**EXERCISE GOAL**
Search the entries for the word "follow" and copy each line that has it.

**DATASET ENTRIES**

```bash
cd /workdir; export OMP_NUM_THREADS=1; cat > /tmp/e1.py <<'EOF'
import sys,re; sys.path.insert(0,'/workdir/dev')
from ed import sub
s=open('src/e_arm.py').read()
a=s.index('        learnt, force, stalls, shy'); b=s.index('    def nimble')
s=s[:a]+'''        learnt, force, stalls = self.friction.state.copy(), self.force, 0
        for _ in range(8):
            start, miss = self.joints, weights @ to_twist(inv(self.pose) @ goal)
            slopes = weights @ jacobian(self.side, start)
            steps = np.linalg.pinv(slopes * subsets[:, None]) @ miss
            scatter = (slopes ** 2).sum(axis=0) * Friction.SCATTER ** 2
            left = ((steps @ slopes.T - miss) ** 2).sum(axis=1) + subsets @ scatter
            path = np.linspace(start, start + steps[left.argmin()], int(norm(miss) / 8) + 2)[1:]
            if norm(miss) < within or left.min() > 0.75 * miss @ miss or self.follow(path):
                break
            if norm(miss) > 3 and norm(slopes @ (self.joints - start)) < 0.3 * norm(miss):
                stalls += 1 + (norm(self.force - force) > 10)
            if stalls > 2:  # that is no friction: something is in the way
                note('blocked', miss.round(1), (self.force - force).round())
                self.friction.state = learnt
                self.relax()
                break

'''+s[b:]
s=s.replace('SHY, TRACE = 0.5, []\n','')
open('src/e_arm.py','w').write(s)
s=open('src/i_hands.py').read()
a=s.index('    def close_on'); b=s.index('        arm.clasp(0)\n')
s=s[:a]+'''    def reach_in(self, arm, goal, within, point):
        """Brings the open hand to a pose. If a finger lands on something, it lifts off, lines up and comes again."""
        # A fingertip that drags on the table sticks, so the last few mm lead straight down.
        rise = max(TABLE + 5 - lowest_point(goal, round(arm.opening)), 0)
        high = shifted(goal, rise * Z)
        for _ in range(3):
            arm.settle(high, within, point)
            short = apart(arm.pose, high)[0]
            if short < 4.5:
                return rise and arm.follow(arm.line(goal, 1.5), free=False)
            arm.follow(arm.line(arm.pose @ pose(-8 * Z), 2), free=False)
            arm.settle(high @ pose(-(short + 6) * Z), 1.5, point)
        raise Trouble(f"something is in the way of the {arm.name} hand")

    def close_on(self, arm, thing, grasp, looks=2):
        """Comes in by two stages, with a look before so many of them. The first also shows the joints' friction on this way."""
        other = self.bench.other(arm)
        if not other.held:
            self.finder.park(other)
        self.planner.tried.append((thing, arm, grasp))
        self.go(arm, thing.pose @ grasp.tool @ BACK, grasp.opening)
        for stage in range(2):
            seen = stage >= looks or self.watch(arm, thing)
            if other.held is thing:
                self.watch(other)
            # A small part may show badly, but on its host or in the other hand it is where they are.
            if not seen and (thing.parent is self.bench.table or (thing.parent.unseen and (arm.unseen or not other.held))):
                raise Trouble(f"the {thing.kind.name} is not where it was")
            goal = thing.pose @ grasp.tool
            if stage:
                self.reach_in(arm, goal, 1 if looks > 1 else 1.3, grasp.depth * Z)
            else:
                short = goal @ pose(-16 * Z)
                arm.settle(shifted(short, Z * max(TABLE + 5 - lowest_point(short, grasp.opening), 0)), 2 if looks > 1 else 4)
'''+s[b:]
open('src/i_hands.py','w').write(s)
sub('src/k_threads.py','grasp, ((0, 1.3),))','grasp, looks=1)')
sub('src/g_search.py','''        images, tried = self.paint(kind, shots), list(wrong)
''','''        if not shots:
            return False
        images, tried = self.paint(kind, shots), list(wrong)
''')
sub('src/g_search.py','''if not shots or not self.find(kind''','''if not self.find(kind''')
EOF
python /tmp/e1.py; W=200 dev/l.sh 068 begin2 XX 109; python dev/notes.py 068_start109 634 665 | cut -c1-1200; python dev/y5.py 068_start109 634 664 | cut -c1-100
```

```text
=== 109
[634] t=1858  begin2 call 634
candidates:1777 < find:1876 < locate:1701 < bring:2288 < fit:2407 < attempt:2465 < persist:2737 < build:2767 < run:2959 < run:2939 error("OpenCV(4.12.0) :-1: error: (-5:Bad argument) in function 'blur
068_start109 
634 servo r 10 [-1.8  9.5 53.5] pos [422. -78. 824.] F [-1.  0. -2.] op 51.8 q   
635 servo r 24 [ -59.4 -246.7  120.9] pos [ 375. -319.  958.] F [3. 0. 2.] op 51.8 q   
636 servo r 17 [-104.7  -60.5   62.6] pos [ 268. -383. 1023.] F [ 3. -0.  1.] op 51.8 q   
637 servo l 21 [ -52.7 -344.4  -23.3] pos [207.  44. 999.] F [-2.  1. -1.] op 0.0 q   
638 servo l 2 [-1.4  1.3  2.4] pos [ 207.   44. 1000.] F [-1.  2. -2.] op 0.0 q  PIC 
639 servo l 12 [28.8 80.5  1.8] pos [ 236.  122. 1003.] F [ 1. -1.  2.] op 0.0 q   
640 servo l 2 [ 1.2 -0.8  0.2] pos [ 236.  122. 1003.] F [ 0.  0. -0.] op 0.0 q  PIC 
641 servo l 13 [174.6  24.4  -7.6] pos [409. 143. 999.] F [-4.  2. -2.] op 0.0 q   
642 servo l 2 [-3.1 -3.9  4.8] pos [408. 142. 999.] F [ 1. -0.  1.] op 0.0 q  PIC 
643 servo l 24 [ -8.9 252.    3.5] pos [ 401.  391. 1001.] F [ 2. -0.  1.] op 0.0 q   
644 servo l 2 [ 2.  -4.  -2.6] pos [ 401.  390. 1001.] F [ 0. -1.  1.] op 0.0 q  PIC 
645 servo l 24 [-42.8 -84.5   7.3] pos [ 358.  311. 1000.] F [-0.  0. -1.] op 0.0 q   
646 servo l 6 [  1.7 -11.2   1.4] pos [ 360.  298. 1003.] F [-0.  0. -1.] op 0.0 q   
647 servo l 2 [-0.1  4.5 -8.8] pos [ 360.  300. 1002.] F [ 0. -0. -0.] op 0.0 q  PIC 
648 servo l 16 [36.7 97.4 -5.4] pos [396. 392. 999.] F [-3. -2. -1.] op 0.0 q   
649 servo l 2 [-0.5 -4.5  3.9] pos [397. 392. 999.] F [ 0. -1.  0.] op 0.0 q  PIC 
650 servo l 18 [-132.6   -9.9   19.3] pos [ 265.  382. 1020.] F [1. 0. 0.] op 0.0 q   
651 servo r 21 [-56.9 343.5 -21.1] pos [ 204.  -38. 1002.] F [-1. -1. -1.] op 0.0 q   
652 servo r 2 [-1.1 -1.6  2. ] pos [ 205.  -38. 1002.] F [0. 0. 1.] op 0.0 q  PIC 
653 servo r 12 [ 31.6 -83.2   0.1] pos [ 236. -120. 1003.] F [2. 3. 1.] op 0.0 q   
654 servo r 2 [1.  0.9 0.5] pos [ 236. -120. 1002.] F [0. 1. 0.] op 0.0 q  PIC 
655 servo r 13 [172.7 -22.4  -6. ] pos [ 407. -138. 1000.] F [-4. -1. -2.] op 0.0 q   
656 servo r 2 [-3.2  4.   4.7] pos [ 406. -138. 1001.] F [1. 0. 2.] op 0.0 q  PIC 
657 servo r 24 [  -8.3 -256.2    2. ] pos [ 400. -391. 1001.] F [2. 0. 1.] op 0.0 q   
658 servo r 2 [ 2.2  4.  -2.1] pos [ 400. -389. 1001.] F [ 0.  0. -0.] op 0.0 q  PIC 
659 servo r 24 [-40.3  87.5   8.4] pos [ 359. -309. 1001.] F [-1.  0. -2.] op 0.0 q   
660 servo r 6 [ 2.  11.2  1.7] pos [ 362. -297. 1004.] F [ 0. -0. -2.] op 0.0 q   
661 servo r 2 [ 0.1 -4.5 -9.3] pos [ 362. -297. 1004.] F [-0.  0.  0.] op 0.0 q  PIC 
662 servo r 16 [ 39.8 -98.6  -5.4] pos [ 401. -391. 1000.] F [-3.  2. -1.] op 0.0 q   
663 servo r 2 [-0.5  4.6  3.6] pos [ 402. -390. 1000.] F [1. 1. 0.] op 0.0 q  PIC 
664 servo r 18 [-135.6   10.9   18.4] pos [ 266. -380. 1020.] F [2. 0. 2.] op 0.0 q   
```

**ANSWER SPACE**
            if norm(miss) < within or left.min() > 0.75 * miss @ miss or self.follow(path):
                return rise and arm.follow(arm.line(goal, 1.5), free=False)
            arm.follow(arm.line(arm.pose @ pose(-8 * Z), 2), free=False)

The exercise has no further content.